Even after the nausea went away I was still so repulsed by the idea of throwing up, or even seeing someone throw up, that I avoided staying too late at parties with alcohol. In college an acquaintance of mine let his friends pay him a dollar to throw up on him. The concept that someone would accept a dollar to be thrown up on didn’t disturb me nearly as much as the idea that someone would actually PAY money to throw up. In fact, I was just asking Jeremy if he was there and he kind of laughed and said “No, but I saw some of the video.” Of course there was a video.

When I was a teenager and we were all still living at home my brother used this fear to his advantage by making dramatic dry heaving noises in his throat when he wanted me to go away. It worked. My brother is a sideshow performer as a profession and funny enough, his name is Donny Vomit. His acts include The Human Blockhead, fire eating and sword swallowing. We lived together in a little apartment near campus when he was learning how to tame his gag reflex with a coat hanger before he graduated to swords … I all but moved out.

Both times my sister was pregnant she spent all 9 months throwing up multiple times a day, every single day.
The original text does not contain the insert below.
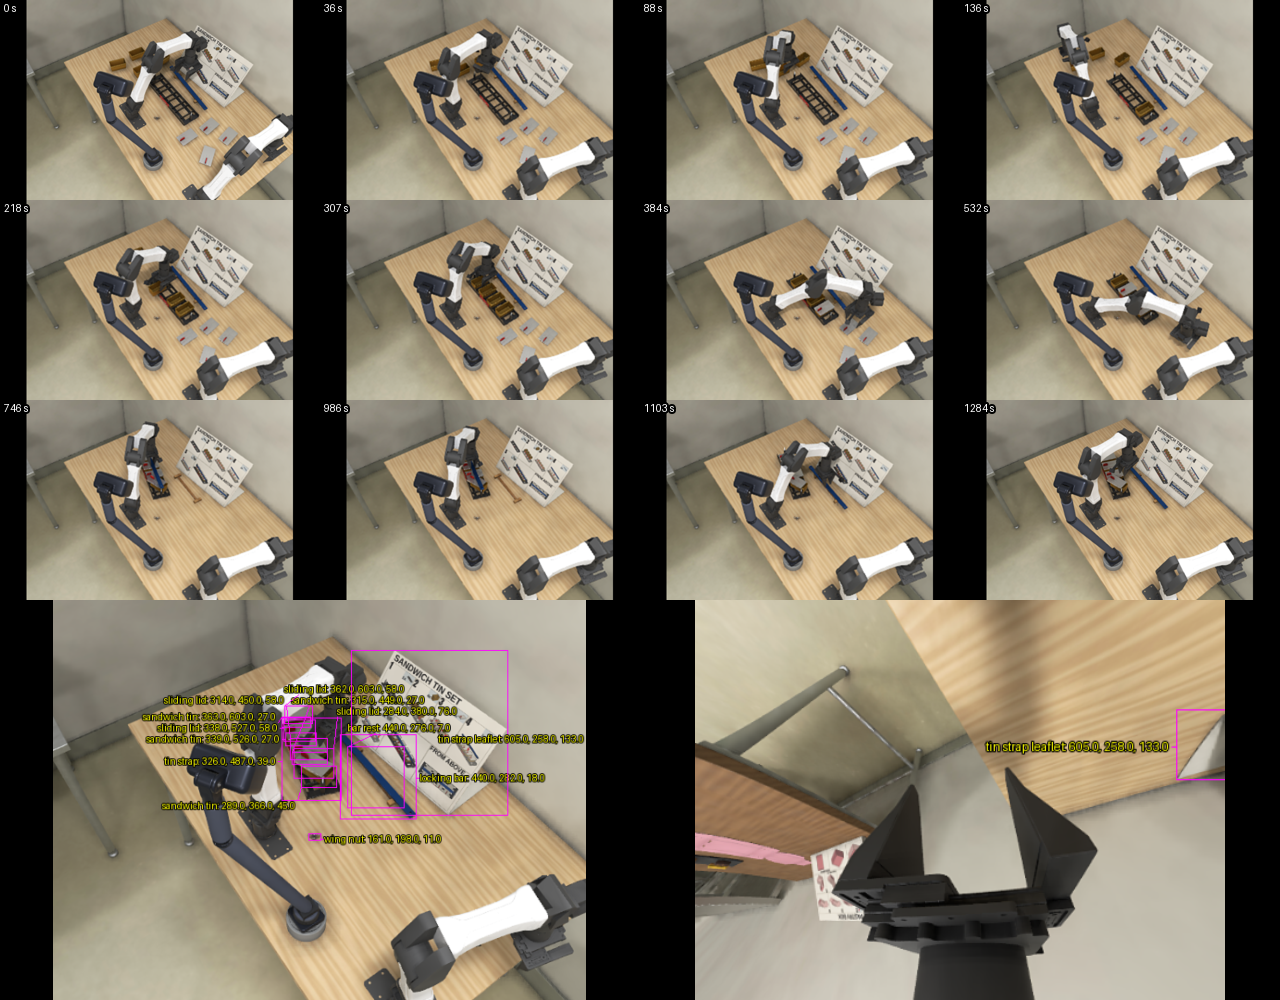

I remember at the time praying to a God I didn’t even believe in to please, please, please not make me sick if I should one day find myself pregnant. I felt really crummy at times, but not once did I throw up during my pregnancy with Fox. Thank you, God.

A few months ago I came down with a really vicious stomach virus. Every time Fox would nurse and I would let down the rush of endorphins would make me go cold, bust out in sweat, and start excessively salivating. I would have to hand him off to Jeremy and go puke. There have been a few times in the past when I’ve pushed down a stomach bug with distraction and sheer will – the kind of will this sleep deprived mama doesn’t have. So there I was throwing up into the toilet and reminding myself that I’m a warrior mama – that I labored and pushed a baby out of my body. That I got this… but really I had no choice. I spent the whole night sick. It was also the first and only time Fox has ever slept through the night.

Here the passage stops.